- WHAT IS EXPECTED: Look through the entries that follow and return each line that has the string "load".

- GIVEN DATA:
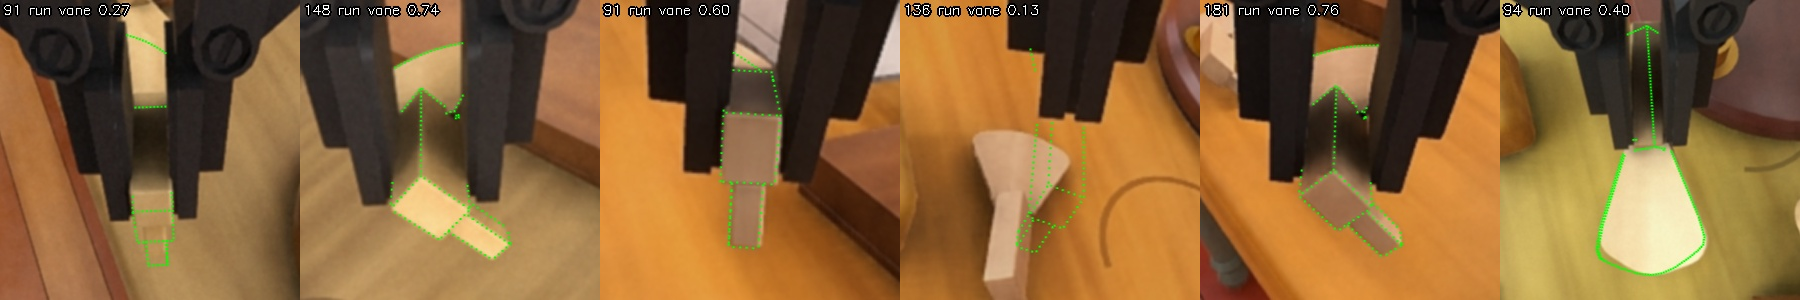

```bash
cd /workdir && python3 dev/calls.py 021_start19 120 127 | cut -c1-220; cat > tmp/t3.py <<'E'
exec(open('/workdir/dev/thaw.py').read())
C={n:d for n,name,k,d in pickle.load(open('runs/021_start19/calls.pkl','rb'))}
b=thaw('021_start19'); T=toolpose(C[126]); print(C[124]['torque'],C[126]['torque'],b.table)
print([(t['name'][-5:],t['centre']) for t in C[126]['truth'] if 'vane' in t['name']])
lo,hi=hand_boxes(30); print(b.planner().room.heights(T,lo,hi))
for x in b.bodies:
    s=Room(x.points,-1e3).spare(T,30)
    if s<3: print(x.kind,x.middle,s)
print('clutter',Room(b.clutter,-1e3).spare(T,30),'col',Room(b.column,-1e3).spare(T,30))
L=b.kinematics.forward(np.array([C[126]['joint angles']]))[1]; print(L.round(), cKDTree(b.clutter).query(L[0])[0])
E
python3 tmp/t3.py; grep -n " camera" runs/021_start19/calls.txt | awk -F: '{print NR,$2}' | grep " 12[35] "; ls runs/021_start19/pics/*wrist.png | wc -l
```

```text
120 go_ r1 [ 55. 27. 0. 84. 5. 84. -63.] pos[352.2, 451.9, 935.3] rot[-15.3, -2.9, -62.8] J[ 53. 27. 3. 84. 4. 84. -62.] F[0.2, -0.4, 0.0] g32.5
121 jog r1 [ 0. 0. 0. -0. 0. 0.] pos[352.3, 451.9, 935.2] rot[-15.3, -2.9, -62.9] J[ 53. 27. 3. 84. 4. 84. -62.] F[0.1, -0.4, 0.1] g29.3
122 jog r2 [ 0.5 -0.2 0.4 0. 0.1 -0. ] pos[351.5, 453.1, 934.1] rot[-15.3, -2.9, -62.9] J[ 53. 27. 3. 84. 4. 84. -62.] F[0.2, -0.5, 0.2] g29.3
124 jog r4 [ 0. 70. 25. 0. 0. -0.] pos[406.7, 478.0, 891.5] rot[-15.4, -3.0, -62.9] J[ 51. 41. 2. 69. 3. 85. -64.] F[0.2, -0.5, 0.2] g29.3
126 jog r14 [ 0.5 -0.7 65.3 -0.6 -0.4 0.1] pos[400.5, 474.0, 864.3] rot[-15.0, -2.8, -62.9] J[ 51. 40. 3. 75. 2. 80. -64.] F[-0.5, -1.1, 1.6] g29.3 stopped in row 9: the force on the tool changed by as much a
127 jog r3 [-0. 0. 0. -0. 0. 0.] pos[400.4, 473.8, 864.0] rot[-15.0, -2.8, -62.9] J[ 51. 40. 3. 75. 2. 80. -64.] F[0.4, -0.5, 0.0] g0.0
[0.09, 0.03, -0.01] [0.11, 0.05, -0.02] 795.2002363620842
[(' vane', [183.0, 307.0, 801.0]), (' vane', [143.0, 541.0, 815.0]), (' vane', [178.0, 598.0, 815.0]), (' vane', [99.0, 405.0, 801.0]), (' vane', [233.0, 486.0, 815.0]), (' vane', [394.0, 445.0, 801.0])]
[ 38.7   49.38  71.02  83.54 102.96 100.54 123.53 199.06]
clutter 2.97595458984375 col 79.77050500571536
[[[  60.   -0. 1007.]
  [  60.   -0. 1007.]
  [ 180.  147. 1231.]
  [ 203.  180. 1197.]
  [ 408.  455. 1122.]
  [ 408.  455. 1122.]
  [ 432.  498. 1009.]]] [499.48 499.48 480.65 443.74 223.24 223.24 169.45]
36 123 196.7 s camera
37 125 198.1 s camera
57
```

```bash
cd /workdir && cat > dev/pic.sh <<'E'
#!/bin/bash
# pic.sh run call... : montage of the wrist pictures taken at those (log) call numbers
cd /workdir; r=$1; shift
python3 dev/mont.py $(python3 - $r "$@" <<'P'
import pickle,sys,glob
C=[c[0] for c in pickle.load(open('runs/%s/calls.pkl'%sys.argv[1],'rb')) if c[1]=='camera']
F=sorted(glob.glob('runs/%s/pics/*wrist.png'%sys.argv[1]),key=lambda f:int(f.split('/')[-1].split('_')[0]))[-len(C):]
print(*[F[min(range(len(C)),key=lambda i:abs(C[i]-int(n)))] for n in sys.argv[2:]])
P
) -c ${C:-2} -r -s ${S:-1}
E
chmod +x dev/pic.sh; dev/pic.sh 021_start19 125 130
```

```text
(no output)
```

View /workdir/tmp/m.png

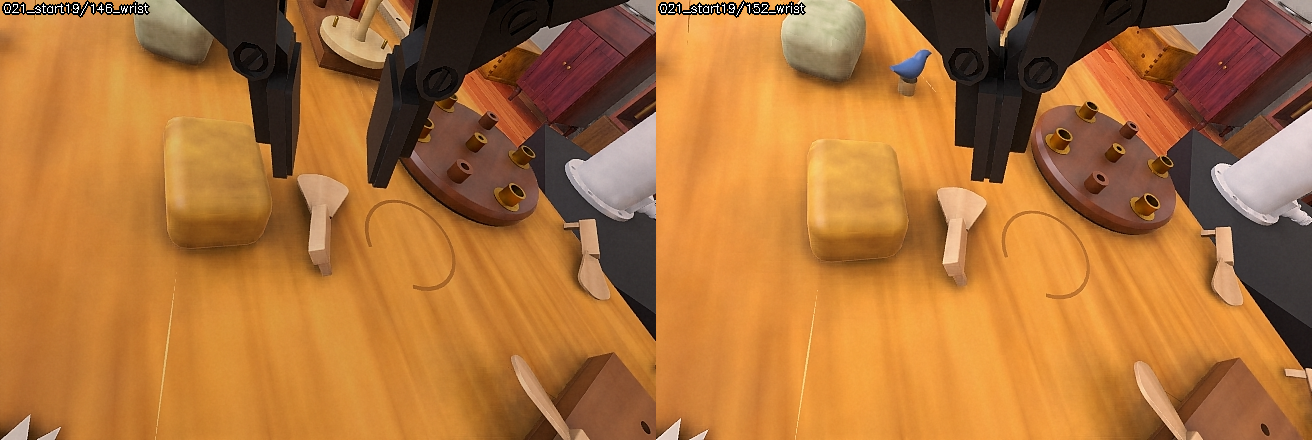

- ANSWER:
C={n:d for n,name,k,d in pickle.load(open('runs/021_start19/calls.pkl','rb'))}
C=[c[0] for c in pickle.load(open('runs/%s/calls.pkl'%sys.argv[1],'rb')) if c[1]=='camera']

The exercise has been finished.